Figure 14b–d show different transects through the three-dimensional space and time. The star in Fig. 14a marks the location of the vertical mixing-ratio profile (log-scaled) in Fig. 14b and the time series shown in Fig. 14d. The red line denotes the transect shown in Fig. 14c. The finite-volume solution is compared to the ensemble mean of 10, 100, and 1000 computational particles with error bars denoting the 95 % confidence interval. As the number of particles increased, the variance decreased and the solution converged to the finite-volume solution.

In Sect. 2.7, we discussed sampling complexities due to different computational volumes, grid cell volumes, and air densities. When these quantities substantially differ in adjacent grid cells, it could lead to undersampling of rare particle types. In our three-dimensional example, the largest ratio in density was 1.29, and the largest grid cell volume ratio was 1.96. For most of the grid cells, these ratios were closer to 1, indicated by domain average ratios of 1.01 and 1.11, respectively, at t=12 h.

To investigate whether undersampling occurred in practice, we ran the same scenario but sampled the particle diameter (a 1D attribute carried by particles) from a log-normal size distribution so that rare large and small particles existed while most computational particles resided in the center of the size distribution. We then compared the final size distributions with the initial size distributions to determine to what extent the rare large and small particles were systematically lost due to undersampling.

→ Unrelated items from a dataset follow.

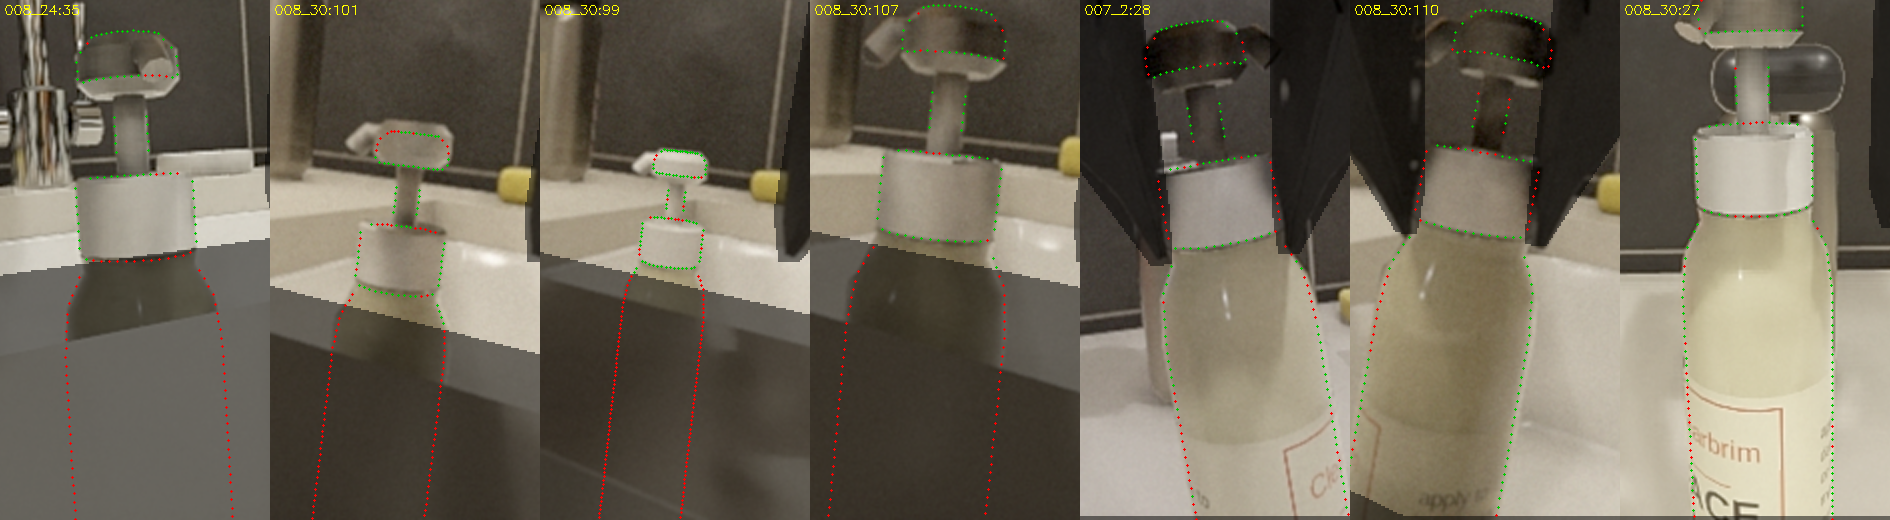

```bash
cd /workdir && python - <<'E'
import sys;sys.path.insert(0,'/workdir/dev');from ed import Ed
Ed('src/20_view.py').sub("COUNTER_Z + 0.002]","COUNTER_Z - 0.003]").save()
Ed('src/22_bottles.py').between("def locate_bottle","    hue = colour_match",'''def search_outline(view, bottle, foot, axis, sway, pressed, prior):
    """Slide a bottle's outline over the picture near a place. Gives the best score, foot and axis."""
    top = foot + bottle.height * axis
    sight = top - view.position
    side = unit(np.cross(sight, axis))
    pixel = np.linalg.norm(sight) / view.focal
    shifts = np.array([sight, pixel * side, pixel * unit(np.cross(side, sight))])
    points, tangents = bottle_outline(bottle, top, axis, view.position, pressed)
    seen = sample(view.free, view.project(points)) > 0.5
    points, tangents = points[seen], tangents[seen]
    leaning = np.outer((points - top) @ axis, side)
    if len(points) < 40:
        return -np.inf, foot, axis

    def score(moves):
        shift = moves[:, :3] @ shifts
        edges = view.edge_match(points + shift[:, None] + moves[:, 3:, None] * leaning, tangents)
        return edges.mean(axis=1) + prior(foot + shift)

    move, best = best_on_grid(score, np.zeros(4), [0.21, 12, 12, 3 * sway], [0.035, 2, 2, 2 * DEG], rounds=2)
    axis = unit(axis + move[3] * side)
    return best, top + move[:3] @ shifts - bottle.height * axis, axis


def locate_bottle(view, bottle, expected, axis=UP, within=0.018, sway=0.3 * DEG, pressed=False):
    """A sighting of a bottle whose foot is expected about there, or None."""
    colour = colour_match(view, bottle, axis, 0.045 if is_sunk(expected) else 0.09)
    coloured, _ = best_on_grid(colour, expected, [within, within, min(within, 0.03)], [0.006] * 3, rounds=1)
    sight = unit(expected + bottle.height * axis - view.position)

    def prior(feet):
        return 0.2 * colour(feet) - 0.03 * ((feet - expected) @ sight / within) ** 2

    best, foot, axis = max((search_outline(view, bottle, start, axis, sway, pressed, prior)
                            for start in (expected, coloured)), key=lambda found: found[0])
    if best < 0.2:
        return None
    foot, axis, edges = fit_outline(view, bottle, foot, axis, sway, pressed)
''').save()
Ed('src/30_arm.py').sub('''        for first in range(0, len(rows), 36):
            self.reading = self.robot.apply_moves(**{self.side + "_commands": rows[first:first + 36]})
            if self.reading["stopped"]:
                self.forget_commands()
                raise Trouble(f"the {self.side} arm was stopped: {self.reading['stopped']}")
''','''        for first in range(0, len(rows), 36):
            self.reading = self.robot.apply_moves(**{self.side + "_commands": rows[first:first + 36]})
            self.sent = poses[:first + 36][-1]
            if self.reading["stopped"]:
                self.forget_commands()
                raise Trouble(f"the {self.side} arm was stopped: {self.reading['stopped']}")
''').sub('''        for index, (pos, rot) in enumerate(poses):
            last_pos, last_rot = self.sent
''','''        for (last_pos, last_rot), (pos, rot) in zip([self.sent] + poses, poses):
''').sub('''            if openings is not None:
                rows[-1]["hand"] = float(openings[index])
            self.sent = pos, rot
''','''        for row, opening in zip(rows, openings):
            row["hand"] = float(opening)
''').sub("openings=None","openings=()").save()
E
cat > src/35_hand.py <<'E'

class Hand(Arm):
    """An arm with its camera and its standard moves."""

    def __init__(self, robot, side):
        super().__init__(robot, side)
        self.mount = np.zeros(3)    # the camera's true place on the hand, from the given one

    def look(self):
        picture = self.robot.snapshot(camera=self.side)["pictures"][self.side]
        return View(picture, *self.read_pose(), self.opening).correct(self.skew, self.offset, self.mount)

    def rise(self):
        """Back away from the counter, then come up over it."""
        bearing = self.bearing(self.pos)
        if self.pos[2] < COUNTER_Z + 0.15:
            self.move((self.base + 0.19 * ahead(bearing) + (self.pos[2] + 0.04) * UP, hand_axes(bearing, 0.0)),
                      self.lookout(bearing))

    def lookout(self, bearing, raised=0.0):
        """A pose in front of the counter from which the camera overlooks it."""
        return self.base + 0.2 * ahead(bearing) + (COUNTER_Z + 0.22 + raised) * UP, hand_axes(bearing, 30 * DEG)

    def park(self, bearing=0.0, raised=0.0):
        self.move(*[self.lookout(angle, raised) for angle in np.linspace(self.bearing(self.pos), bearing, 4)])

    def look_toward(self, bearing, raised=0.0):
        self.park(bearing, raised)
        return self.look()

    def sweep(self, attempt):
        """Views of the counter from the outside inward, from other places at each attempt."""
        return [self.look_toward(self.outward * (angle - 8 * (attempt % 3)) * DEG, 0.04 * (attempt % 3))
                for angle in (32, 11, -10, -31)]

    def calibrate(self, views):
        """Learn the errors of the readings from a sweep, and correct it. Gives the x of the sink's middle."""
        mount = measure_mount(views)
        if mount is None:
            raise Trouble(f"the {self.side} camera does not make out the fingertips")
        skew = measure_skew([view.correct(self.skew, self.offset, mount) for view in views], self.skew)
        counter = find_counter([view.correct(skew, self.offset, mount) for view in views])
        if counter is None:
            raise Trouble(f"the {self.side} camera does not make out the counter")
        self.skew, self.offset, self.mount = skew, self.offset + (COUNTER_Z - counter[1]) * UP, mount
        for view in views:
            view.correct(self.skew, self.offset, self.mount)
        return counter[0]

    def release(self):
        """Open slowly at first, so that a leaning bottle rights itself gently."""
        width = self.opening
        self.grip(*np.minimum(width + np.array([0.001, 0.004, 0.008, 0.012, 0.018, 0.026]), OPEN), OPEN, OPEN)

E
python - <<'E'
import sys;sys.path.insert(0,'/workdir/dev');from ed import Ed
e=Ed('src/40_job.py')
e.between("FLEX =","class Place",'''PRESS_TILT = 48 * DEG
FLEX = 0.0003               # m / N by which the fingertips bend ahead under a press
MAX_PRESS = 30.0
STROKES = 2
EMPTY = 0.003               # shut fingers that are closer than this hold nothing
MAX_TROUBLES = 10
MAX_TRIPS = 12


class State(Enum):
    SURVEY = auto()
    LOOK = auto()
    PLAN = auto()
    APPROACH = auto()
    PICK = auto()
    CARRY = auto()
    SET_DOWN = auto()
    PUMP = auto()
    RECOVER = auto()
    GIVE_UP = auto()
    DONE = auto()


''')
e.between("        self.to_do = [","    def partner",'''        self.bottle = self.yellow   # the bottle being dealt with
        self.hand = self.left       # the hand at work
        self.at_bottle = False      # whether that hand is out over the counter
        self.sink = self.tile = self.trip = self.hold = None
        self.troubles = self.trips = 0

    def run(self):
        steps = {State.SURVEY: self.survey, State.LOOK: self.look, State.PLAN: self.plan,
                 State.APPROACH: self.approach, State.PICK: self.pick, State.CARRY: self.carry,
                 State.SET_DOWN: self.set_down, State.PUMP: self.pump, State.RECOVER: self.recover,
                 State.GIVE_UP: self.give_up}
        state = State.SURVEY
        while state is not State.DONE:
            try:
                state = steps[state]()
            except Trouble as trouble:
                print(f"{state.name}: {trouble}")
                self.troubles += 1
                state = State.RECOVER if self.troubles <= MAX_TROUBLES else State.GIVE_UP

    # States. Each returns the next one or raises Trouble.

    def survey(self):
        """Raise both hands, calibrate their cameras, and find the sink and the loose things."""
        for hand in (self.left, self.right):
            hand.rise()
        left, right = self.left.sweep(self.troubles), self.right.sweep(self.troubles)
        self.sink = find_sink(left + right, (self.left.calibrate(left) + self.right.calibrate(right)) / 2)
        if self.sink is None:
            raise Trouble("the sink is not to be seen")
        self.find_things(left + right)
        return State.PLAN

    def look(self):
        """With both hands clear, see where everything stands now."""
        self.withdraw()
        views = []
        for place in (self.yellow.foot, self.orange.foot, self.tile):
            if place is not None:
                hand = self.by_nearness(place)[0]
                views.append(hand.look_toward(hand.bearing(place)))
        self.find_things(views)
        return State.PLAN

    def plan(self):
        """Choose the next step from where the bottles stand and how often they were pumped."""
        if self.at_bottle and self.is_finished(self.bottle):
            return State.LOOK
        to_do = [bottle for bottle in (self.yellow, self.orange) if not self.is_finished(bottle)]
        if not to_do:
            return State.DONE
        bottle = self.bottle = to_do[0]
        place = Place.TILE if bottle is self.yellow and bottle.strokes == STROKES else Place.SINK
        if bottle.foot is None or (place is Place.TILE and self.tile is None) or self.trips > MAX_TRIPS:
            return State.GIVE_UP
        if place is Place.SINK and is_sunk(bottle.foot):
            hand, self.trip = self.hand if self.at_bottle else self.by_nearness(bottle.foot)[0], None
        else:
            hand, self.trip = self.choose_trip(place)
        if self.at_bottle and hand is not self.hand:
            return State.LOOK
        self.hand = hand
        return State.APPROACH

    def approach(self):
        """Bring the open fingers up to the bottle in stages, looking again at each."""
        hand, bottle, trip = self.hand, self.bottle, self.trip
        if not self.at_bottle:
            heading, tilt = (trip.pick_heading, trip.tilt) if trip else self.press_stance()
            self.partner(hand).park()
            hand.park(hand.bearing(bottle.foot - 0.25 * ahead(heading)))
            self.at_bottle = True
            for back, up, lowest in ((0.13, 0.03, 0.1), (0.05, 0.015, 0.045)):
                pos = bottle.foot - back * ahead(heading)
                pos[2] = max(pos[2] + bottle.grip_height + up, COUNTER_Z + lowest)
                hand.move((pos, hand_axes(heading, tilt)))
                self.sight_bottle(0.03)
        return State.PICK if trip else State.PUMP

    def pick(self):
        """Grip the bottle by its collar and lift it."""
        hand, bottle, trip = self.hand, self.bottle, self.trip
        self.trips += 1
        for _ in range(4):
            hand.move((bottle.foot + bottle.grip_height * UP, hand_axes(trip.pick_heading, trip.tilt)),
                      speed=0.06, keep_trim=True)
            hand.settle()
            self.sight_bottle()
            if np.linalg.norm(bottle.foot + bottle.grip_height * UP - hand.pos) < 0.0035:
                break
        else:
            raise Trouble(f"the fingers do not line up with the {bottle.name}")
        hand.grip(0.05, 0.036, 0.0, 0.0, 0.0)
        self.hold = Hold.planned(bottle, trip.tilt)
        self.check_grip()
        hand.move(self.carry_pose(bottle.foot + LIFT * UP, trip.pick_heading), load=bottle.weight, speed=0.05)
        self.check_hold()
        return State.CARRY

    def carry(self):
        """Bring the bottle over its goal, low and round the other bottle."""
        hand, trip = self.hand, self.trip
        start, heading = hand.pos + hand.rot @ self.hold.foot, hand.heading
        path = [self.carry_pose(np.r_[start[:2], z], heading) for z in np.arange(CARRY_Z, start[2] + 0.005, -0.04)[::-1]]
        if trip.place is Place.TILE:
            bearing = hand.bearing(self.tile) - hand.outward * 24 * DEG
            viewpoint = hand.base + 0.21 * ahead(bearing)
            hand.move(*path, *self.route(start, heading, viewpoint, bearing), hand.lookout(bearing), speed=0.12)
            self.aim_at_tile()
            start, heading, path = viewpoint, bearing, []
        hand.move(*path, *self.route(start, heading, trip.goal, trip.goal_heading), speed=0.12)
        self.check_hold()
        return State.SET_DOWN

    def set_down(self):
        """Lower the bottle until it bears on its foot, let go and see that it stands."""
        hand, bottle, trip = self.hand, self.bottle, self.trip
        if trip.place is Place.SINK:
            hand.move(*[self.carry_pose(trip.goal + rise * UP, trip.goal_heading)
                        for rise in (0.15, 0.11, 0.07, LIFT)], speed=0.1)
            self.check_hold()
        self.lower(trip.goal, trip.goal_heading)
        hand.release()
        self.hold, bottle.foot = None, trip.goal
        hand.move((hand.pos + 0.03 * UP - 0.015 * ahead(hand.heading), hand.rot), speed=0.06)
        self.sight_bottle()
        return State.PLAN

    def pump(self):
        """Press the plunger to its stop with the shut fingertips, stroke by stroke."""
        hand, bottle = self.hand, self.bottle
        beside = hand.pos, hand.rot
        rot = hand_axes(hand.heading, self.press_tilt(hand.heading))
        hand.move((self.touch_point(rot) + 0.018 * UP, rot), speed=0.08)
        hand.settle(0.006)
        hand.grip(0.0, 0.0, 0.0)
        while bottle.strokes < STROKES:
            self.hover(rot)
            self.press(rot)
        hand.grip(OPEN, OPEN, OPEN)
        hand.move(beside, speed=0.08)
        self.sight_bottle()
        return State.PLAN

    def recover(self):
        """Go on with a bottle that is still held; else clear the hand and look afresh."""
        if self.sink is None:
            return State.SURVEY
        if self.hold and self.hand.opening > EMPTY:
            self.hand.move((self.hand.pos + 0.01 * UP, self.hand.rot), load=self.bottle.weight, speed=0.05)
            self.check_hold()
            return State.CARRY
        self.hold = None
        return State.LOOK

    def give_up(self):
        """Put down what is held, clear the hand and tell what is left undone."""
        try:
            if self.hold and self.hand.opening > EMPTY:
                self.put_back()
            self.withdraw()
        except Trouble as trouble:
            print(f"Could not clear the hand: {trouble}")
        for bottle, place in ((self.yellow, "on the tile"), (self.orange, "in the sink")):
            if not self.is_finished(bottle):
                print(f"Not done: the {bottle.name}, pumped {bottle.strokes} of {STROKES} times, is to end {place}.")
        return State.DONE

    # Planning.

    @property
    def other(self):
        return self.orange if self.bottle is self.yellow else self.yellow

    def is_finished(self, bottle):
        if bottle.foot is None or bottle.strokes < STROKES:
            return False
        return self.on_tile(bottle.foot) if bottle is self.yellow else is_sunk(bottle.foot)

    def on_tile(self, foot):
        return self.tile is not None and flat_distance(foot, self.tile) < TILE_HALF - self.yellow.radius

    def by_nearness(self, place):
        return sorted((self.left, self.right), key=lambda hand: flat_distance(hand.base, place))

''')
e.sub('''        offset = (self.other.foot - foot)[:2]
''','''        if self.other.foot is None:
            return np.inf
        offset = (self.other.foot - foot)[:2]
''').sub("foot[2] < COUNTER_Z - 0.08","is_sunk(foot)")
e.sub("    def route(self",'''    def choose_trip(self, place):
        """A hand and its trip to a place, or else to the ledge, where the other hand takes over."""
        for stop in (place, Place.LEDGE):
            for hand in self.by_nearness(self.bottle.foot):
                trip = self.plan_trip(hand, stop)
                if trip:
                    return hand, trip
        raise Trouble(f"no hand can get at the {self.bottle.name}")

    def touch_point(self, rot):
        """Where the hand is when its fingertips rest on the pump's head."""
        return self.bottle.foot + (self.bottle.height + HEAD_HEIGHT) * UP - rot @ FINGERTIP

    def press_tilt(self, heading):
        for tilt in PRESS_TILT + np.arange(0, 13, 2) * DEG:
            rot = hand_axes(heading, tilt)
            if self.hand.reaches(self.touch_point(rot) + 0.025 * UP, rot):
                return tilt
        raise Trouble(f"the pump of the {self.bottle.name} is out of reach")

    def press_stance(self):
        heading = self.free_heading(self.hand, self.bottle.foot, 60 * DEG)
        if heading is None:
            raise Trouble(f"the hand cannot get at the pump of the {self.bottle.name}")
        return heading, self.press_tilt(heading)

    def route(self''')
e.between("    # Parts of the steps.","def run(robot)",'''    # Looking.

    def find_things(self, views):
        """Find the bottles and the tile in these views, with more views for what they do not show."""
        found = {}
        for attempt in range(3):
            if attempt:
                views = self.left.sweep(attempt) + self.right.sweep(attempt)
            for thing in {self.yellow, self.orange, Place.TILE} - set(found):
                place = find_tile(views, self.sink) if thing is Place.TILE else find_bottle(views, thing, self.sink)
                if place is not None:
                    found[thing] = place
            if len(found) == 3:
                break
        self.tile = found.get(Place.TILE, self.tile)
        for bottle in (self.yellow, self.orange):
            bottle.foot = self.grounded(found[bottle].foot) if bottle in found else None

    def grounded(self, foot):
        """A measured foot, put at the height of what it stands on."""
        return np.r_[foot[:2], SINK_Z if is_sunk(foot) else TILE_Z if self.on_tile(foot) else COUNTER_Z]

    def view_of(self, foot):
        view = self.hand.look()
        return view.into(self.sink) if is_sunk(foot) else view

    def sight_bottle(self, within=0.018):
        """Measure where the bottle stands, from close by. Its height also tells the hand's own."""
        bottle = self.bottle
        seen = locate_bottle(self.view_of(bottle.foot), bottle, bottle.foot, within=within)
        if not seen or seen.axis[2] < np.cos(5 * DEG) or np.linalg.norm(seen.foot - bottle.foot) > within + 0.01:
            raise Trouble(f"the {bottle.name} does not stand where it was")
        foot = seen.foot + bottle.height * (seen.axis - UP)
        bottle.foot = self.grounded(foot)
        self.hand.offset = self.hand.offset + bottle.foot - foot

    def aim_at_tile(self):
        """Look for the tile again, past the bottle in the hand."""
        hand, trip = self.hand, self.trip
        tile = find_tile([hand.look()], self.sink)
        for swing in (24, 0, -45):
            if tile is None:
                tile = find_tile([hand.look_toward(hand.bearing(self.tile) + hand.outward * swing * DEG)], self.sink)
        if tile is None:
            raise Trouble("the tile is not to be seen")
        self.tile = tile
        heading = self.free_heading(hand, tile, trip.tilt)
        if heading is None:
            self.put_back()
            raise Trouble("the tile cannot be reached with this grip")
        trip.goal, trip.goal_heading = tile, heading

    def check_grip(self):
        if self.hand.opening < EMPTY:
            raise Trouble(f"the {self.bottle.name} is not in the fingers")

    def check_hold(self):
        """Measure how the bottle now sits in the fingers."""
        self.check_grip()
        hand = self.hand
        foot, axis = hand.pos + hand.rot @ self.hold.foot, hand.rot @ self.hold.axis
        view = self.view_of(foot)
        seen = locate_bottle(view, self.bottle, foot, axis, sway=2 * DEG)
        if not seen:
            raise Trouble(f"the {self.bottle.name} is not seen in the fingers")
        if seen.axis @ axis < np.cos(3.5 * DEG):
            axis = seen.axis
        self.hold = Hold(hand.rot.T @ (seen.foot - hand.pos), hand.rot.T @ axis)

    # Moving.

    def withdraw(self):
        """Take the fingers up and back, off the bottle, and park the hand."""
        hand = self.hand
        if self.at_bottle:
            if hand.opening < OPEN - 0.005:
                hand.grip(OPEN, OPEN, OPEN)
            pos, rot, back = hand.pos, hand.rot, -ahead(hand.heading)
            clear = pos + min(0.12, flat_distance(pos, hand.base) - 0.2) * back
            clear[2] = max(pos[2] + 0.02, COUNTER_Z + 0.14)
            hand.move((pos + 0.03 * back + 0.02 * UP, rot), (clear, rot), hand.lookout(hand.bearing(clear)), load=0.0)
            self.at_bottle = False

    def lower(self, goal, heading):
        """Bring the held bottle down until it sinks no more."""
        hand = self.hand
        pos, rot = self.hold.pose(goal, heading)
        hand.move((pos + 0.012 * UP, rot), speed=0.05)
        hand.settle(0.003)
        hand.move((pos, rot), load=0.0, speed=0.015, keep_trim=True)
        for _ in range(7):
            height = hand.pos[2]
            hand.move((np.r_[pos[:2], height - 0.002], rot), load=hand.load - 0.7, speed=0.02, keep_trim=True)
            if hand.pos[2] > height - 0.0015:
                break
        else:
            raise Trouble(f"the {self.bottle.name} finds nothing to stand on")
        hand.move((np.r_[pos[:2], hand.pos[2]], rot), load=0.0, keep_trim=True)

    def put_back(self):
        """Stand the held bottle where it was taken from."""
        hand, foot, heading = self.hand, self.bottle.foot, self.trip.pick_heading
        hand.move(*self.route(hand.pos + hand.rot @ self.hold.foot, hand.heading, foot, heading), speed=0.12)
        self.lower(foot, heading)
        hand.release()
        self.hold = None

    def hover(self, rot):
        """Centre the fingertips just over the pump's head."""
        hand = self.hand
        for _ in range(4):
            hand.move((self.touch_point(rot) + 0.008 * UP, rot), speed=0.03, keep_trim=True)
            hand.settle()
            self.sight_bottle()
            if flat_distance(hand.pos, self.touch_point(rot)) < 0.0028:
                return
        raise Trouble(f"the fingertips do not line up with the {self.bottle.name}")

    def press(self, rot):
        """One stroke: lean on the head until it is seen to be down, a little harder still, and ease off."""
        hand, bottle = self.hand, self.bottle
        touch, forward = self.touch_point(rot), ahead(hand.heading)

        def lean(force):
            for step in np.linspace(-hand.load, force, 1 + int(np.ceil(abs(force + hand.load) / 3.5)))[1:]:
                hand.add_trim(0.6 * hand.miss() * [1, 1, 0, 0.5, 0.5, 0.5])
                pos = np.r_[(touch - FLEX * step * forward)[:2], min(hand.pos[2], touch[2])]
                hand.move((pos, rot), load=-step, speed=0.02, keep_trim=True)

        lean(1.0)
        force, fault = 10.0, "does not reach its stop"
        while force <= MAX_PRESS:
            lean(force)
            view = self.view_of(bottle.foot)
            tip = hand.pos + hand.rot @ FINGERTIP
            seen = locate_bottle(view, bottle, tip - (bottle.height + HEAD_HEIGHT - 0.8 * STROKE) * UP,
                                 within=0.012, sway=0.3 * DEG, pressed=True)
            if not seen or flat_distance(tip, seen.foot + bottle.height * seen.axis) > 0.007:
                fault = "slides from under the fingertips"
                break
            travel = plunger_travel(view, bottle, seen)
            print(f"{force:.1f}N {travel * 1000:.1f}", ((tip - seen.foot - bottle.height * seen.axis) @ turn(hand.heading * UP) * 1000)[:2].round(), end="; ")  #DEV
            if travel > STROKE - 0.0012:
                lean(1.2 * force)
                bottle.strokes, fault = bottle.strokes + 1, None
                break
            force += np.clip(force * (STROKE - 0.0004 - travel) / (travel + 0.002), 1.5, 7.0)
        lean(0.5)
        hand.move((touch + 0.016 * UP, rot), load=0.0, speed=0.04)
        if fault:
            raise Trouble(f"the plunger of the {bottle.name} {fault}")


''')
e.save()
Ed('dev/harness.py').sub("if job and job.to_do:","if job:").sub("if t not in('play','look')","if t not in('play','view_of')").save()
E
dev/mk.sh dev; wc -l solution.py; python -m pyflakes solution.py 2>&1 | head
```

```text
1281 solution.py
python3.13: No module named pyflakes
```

Figure 15a shows the locations for the initial and final size distribution plots. The locations of the initial and final points were chosen so that the final point is downwind of the initial point. All grid cells were initialized with 100 computational particles drawn from a single log-normal mode, all with a constant geometric mean diameter and geometric standard deviation where only the magnitude of the distribution was adjusted. Figure 15b shows the normalized mean particle size distribution at the initial time and the final time at two single grid cells. Each distribution was averaged over five ensemble runs.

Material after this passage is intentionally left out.